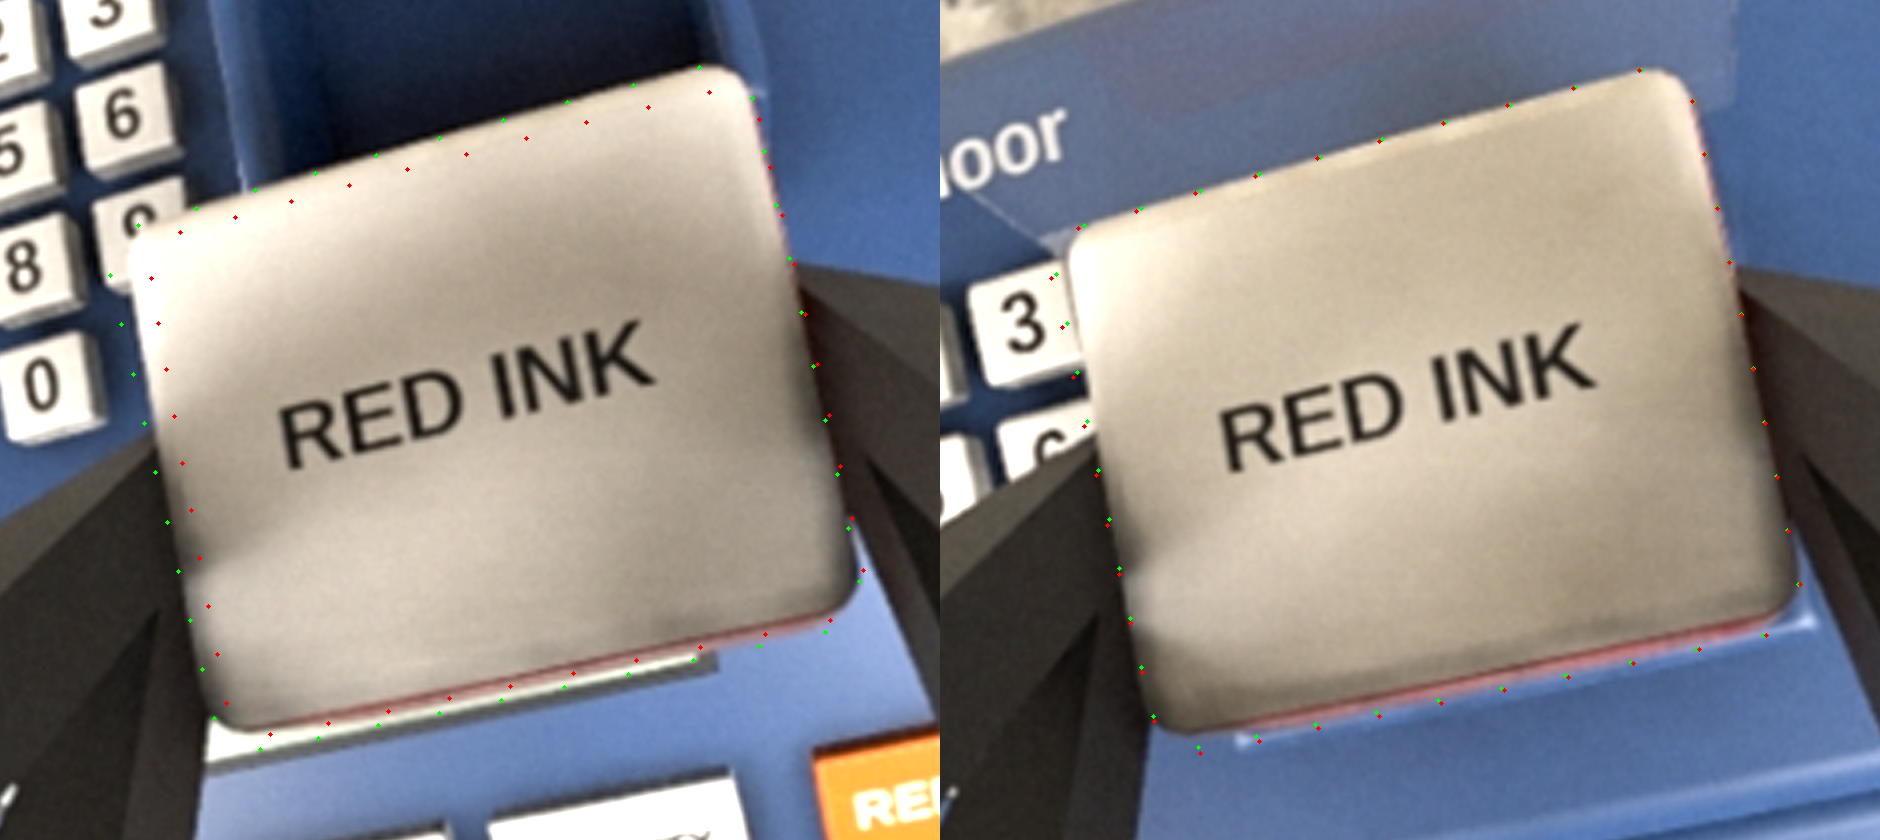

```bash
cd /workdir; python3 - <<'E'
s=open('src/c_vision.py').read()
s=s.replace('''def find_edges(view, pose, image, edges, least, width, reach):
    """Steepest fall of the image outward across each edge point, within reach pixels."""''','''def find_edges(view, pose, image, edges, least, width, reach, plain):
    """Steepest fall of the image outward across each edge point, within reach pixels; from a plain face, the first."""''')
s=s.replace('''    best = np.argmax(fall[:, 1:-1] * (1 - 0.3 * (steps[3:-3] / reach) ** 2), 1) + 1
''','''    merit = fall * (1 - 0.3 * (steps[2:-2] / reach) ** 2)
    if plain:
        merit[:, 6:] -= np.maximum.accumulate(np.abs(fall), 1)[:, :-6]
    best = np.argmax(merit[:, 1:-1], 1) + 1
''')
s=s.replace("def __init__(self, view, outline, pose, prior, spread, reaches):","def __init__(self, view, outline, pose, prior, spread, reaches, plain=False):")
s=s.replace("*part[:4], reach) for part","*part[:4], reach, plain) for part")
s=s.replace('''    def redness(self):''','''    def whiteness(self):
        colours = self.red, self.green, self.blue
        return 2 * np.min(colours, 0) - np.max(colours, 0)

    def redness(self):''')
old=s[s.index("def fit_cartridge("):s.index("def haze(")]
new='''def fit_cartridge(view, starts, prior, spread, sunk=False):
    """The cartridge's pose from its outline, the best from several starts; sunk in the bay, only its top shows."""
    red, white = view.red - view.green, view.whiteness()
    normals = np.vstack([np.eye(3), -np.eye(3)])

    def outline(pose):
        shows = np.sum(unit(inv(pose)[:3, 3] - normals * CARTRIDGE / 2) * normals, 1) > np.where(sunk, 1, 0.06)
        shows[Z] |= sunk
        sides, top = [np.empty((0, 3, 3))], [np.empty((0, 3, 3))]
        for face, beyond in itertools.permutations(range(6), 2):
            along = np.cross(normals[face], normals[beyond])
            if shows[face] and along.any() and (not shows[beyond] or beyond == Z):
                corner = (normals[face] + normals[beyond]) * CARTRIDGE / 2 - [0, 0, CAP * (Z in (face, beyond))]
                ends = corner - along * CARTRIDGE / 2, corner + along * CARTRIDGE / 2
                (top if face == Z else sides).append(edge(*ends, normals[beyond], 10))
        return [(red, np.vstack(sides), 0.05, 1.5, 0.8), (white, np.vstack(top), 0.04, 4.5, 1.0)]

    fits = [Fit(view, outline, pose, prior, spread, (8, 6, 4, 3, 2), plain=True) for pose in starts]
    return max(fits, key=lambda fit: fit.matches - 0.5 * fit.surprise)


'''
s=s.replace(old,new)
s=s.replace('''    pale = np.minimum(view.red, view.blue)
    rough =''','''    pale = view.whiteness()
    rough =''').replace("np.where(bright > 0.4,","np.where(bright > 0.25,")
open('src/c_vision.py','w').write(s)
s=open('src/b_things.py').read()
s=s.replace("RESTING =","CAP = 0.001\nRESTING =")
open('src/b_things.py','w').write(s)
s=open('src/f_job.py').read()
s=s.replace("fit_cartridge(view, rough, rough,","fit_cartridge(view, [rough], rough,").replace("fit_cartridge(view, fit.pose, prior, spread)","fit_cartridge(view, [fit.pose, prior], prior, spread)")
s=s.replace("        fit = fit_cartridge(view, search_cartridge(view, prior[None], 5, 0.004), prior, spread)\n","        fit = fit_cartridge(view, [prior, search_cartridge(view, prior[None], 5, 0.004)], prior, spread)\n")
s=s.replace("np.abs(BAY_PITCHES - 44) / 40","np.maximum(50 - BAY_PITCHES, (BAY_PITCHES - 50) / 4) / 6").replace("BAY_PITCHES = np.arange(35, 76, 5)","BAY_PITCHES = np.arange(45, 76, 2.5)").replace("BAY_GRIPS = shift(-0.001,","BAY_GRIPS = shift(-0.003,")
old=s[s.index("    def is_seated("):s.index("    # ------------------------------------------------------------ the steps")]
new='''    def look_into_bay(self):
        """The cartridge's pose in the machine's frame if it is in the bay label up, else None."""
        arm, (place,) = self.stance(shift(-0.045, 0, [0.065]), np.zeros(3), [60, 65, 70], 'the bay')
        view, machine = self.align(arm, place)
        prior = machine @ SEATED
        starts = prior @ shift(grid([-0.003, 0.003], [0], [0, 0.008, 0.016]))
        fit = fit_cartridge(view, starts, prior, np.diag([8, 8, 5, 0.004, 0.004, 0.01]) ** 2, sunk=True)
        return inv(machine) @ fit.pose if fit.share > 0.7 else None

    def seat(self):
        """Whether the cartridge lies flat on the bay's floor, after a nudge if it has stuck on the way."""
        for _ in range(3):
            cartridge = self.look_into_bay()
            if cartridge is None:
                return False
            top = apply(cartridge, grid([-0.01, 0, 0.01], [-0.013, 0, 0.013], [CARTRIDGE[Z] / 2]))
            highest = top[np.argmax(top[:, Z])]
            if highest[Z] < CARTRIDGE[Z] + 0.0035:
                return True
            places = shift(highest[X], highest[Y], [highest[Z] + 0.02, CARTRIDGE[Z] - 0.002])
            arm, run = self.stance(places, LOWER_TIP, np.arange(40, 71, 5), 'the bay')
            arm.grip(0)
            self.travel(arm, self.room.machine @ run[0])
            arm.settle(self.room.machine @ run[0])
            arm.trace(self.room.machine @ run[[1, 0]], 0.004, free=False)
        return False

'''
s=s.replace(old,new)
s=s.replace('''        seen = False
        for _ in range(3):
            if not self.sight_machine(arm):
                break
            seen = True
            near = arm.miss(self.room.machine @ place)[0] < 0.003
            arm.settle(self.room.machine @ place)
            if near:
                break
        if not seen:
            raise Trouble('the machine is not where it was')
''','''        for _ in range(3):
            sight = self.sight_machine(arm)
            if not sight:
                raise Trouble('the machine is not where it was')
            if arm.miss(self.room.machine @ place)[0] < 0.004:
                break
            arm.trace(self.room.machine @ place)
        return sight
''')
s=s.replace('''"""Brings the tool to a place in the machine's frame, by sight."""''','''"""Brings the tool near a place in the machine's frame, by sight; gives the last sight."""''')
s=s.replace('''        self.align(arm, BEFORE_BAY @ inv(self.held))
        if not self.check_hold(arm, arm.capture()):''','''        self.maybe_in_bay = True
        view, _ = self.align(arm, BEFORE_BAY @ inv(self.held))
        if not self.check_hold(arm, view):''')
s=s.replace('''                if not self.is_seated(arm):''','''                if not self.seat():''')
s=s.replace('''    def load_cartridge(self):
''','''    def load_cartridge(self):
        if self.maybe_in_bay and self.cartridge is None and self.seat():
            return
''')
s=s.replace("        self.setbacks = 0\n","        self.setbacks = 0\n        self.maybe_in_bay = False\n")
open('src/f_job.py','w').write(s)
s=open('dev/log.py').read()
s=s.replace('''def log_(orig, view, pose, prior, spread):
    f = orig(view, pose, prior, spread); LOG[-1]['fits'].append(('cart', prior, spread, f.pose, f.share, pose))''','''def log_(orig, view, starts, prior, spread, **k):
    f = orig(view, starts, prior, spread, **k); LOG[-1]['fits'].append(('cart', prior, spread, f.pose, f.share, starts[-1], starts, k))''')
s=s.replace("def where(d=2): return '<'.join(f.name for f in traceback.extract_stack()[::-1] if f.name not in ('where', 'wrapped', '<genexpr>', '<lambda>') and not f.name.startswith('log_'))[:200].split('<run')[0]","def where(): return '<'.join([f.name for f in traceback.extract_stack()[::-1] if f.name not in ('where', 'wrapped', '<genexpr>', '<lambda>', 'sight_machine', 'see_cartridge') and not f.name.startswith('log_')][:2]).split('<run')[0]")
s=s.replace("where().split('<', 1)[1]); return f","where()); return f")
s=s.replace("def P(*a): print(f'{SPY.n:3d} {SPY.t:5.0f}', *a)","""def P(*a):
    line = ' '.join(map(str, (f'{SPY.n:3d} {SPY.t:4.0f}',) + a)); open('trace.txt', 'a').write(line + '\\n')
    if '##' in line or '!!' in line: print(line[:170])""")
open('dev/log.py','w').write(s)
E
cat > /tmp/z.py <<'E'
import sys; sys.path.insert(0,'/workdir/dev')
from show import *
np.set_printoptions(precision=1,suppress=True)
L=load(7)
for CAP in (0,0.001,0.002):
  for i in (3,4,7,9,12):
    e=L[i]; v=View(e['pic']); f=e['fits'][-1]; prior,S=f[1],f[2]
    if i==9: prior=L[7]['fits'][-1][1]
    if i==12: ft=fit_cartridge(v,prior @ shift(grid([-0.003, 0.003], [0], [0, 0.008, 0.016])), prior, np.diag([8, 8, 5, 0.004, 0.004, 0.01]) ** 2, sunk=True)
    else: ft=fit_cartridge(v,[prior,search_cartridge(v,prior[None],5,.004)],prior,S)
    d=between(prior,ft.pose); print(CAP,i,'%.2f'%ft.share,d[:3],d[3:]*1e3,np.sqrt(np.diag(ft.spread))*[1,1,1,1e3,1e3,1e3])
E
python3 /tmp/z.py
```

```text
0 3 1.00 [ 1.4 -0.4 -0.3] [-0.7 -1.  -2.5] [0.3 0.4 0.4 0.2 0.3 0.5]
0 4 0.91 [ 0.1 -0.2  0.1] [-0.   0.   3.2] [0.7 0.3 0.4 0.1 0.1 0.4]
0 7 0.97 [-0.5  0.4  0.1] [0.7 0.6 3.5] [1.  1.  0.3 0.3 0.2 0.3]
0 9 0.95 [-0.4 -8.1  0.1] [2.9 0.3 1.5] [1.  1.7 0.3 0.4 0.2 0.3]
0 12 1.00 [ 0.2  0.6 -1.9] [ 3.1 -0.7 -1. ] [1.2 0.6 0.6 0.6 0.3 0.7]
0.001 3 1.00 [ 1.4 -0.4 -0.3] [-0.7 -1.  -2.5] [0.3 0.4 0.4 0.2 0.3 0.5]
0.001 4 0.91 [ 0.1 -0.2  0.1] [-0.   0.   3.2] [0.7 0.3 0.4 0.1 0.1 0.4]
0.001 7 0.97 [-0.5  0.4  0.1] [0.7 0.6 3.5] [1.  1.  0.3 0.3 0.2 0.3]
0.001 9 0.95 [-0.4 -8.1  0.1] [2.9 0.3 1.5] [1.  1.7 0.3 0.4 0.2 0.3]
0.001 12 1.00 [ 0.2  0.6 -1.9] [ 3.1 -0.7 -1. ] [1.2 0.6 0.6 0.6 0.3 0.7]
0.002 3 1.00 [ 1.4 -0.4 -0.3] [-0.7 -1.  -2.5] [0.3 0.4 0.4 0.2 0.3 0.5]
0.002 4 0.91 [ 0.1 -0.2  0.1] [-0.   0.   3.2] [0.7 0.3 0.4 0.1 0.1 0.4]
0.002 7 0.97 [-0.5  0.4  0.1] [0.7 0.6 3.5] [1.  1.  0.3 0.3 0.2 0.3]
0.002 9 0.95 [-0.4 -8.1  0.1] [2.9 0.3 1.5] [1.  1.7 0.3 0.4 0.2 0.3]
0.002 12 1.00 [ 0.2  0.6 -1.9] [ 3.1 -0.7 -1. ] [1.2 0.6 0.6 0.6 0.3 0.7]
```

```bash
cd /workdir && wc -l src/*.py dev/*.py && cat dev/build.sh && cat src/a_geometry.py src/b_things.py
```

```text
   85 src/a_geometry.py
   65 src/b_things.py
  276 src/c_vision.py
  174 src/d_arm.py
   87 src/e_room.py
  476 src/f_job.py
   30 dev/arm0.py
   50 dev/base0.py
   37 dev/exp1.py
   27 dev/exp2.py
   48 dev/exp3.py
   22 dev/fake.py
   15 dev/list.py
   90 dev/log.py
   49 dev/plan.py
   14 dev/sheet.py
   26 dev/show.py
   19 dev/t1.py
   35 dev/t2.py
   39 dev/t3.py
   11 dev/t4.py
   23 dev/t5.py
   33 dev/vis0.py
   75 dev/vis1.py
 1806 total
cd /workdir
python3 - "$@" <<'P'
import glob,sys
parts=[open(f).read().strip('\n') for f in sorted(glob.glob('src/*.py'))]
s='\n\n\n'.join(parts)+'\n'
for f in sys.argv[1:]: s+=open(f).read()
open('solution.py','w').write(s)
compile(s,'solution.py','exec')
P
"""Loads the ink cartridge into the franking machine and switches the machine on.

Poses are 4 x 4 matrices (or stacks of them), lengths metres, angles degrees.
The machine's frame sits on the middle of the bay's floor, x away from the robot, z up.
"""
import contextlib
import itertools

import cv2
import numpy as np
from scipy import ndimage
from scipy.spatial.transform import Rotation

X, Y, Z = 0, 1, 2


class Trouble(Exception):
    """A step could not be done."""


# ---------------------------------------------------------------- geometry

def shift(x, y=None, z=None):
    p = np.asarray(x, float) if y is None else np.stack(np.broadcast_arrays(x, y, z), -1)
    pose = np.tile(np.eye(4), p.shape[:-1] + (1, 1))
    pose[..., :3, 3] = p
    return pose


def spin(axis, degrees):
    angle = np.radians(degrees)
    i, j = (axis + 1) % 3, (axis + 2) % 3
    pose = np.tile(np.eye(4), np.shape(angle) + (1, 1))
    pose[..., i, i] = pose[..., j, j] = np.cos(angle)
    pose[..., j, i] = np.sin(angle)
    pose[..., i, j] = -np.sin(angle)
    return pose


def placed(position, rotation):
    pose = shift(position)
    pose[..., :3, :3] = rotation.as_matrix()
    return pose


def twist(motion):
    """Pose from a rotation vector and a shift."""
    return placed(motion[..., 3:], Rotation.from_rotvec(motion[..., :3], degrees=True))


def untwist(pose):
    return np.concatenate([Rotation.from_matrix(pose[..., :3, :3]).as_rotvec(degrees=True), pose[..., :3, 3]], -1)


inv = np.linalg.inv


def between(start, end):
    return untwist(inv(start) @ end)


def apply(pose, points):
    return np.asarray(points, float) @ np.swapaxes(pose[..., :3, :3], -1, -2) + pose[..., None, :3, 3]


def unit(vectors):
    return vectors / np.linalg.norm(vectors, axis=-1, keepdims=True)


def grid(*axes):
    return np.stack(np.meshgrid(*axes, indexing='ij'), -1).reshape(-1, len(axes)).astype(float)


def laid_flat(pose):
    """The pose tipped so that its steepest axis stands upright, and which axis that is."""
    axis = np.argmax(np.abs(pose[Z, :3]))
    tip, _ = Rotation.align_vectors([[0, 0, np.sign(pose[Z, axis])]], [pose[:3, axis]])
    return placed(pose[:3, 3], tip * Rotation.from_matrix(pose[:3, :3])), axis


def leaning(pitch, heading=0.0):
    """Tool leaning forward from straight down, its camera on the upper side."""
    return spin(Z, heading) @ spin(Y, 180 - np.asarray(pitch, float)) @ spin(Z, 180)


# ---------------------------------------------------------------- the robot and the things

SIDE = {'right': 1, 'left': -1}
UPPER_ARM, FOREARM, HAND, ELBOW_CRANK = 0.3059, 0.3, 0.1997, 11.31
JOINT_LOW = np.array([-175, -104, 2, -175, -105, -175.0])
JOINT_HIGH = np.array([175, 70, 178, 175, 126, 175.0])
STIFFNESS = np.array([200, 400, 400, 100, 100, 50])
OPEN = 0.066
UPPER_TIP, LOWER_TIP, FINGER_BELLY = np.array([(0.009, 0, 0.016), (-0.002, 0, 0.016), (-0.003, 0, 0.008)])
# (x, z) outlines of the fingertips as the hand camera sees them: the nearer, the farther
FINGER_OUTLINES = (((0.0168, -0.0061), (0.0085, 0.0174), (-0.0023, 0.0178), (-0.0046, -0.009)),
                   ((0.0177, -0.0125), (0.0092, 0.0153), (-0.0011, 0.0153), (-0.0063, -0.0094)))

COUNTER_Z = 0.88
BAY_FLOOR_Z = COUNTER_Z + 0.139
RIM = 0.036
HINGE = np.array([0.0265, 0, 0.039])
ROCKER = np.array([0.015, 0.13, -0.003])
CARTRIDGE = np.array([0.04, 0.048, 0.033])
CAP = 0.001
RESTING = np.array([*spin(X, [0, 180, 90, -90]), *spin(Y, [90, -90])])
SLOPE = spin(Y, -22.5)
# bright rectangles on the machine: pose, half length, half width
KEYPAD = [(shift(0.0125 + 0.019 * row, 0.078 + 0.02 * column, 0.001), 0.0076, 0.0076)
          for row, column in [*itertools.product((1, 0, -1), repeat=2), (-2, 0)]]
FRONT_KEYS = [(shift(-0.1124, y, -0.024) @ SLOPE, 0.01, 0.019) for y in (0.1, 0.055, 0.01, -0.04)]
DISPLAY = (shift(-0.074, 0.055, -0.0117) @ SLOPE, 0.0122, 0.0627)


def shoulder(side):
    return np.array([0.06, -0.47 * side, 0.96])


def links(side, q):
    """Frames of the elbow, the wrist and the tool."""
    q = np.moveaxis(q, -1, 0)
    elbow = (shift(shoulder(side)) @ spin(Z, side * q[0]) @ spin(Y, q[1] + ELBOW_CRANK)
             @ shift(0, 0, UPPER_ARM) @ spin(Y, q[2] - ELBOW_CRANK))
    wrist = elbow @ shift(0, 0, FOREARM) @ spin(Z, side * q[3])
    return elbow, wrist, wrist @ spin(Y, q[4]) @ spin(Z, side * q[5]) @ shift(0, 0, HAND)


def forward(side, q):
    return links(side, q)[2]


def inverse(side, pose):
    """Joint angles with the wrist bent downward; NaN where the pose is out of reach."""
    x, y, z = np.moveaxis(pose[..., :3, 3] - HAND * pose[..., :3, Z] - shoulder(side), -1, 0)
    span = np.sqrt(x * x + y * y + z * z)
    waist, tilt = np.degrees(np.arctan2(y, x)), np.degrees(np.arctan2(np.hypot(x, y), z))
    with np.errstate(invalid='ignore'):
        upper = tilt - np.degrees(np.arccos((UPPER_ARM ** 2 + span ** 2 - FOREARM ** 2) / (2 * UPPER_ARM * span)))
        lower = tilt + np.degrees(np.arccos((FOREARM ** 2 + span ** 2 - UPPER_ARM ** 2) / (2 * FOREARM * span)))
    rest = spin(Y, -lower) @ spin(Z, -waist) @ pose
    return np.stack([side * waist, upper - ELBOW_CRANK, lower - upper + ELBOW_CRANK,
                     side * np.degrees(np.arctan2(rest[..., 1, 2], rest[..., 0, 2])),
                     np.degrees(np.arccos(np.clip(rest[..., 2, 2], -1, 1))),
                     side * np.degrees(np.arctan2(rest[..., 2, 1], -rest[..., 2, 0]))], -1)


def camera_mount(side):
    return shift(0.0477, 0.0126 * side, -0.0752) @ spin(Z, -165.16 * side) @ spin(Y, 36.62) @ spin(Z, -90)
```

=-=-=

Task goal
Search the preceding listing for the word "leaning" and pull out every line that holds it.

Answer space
def leaning(pitch, heading=0.0):
    """Tool leaning forward from straight down, its camera on the upper side."""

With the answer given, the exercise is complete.